While there are some legitimate reasons for why the market has sold off so far this month, with regional bank troubles being one thing, perhaps investor jitters are also making matters worse.
This brings me to Owl Rock Capital (NYSE:ORCC) which I last covered here back in last December. While the stock hasn't budged much at all, it's given investors a 6.1% total return since my last bullish take thanks to dividends, and this has far surpassed the 2.7% return of the S&P 500 (SPY) over the same timeframe.
The stock has sold off from the $13 level since the start of the month and in this article, I highlight why now may be an opportune time to pick up this high yielding stock, so let's get started.
Why ORCC?
Owl Rock Capital is one of the biggest BDCs on the market today by asset size, and is externally managed by Owl Rock Capital Advisors. It focuses on direct lending for U.S. upper middle market companies and has a $13 billion portfolio size covering 184 portfolio companies.

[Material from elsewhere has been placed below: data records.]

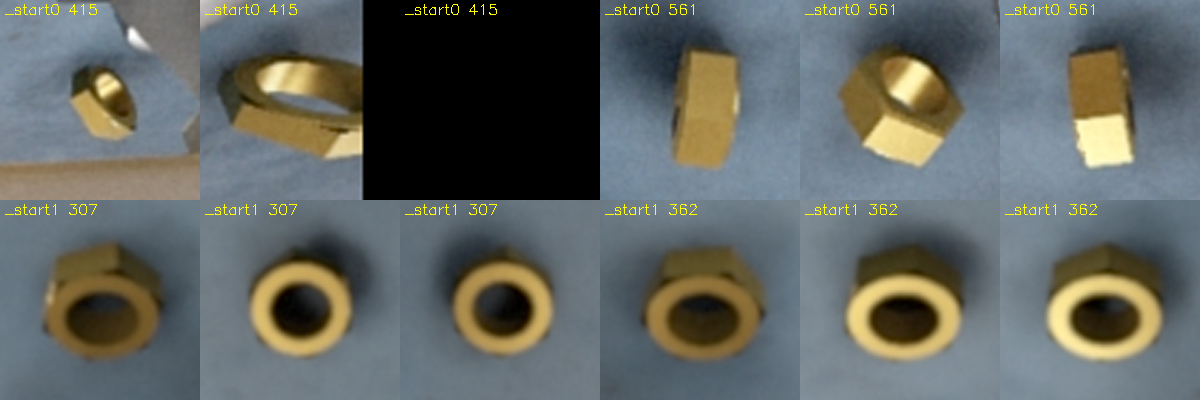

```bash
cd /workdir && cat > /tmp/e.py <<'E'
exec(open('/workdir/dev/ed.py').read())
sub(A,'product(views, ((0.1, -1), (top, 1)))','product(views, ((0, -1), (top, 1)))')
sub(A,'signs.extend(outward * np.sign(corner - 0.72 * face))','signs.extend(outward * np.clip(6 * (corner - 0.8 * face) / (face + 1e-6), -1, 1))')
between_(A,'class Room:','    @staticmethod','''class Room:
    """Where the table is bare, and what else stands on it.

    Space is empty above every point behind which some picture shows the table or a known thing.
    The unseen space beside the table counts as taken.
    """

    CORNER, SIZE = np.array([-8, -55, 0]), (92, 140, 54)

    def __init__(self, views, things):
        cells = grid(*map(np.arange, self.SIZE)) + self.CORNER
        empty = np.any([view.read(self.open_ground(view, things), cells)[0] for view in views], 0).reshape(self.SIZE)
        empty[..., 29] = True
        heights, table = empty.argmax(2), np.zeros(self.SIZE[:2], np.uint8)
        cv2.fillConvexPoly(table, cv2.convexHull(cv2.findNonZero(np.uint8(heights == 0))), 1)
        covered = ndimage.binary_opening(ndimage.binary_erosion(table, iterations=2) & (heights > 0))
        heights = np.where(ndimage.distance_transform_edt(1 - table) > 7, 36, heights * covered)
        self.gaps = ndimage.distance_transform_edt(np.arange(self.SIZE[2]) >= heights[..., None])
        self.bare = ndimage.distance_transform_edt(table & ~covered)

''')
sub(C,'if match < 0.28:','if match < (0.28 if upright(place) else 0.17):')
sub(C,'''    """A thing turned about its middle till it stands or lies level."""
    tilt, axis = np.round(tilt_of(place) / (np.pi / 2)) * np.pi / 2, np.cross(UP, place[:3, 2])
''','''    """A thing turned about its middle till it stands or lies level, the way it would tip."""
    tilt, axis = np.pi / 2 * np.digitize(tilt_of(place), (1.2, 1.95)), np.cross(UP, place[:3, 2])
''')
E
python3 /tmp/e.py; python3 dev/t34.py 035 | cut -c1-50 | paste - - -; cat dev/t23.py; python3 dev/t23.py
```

ORCC is well-diversified with positions that generally represent between 1% to 3% of the portfolio size. This also holds true for ORCC's largest positions, as its top 10 investments represent just 23% of the portfolio at fair value. ORCC also invests primarily in defensive and growing industries. As shown below, internet software and services, insurance, food and beverage, manufacturing, and financial services make up its top 5 industries comprising just over 40% of the portfolio fair value.
Encouragingly, ORCC's net asset value per share has held up well amidst a rising rate environment. This is reflected by NAV per share rising by $0.14 on a sequential quarter on quarter basis to $14.99 at the end of last year. This was due to ORCC generating net investment income that was in excess of both the regular and special dividend (1.24x NII to regular dividend coverage ratio) combined with a $0.09 gain in value of investments (both realized and unrealized appreciation).
Looking forward to Q1 results, I would expect to see continued improvement in the yield of ORCC's interest bearing investments. This is considering that 98% floating rate nature of ORCC's debt investments and rate hikes by the Federal Reserve since the start of the year, including the most recent quarter point rate hikes. As shown below, ORCC's weighted average yield on debt grew by 11.5% at the end of last year.
Potential headwinds include the added burden that higher interest may have on borrowers. This could be mitigated by the fact that ORCC has had a decent track record of capital stewardship, with an annual loss rate of just 13 basis points since inception.
Moreover, the majority of ORCC's debt (86%) is in the form of senior secured debt, with 71% being first lien investments. Non-accruals also remained low as of the end of last year, with it being just 1.3% of investments at fair value. ORCC also carries a reasonably strong balance sheet to handle potential headwinds, with a debt to equity ratio of 1.19x, sitting well below the 2.0x statutory limit for BDCs and had $1.8 billion in total liquidity at the start of the year.
Notably, the recent pullback in regional banks actually presents an opportunity for BDCs to step up to the plate. This is considering the fact that BDCs have a permanent equity base, that unlike customer deposits, can't be withdrawn by investors.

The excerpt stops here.